Aquifers are natural reservoirs, and California’s vast groundwater basins far outstrip the capacity of its surface reservoirs. Statewide, aquifers offer roughly one billion acre-feet of storage, while surface reservoir storage averages 23 million acre-feet of water per year and tops out at 50 million acre-feet.

Newer approaches to climate change adaptation include forecast-informed reservoir operations (FIRO), which optimizes surface water storage. Many California reservoirs are operated for both water storage and flood control, and balancing these two functions can be tricky. Currently, water is released to make room for stormwater according to a schedule that is based on historical weather patterns, and is dictated by a U.S. Army Corps of Engineers Water Control Manual specific to a given reservoir. 

The schedule in the Corps’ manual doesn’t always fit with reality, however. In anticipation of storms that may never arrive, reservoir operators can make releases unnecessarily, losing water that could have been used during droughts. In contrast, FIRO combines the latest in atmospheric river forecasting with real-time runoff data, letting operators know exactly when to release or retain water.

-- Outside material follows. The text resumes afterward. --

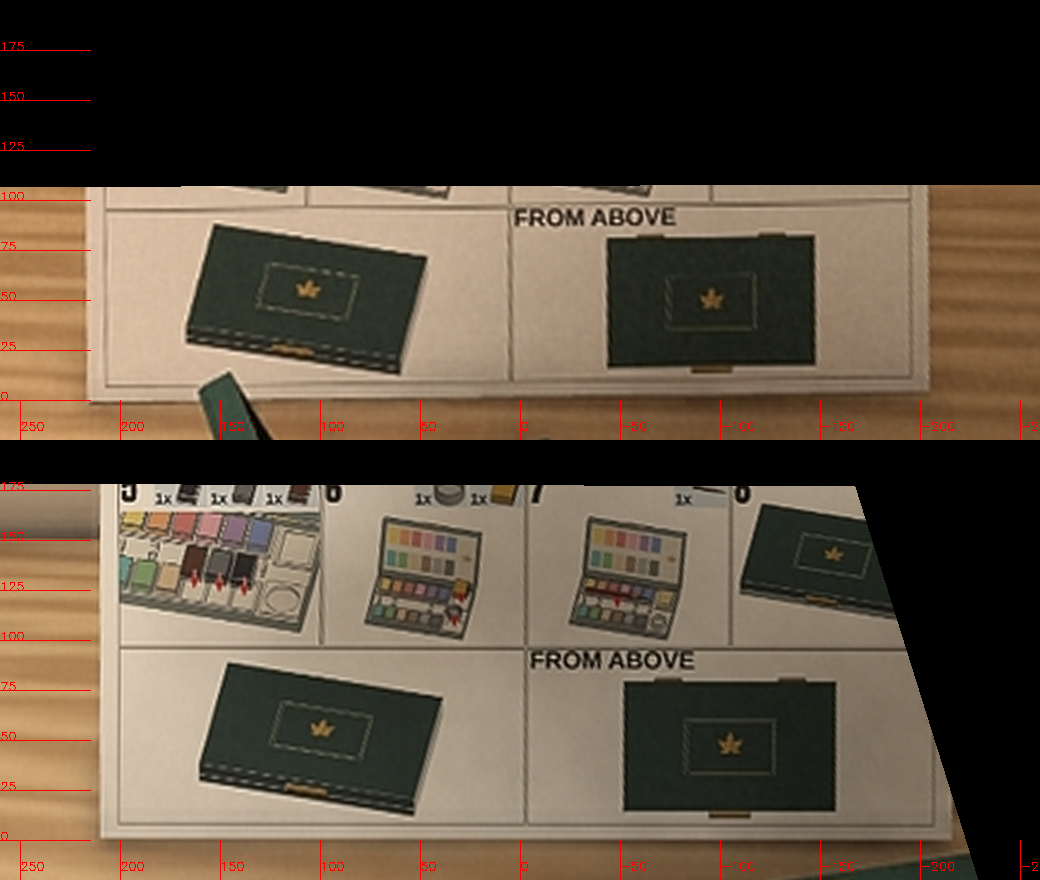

In a test of FIRO in Lake Mendocino during the winter of 2019–2020, storage increased safely by 19%, a welcome outcome during the subsequent severe drought. And a 2020 modelling study in Water Resources Research suggests that FIRO could up Lake Mendocino’s storage even more, by as much as 33%.

Source:Fimbres Wood, Scripps-UCSD, February 2021.

Now FIRO’s potential to lessen flood risk is being tested in the Yuba and Feather river watersheds. This system includes two reservoirs: Lake Oroville, which is operated by the Department of Water Resources (DWR), and New Bullards Bar Reservoir, which is operated by the Yuba Water Agency. The region has suffered five major floods since 1950, resulting in 41 deaths and devastating economic impacts.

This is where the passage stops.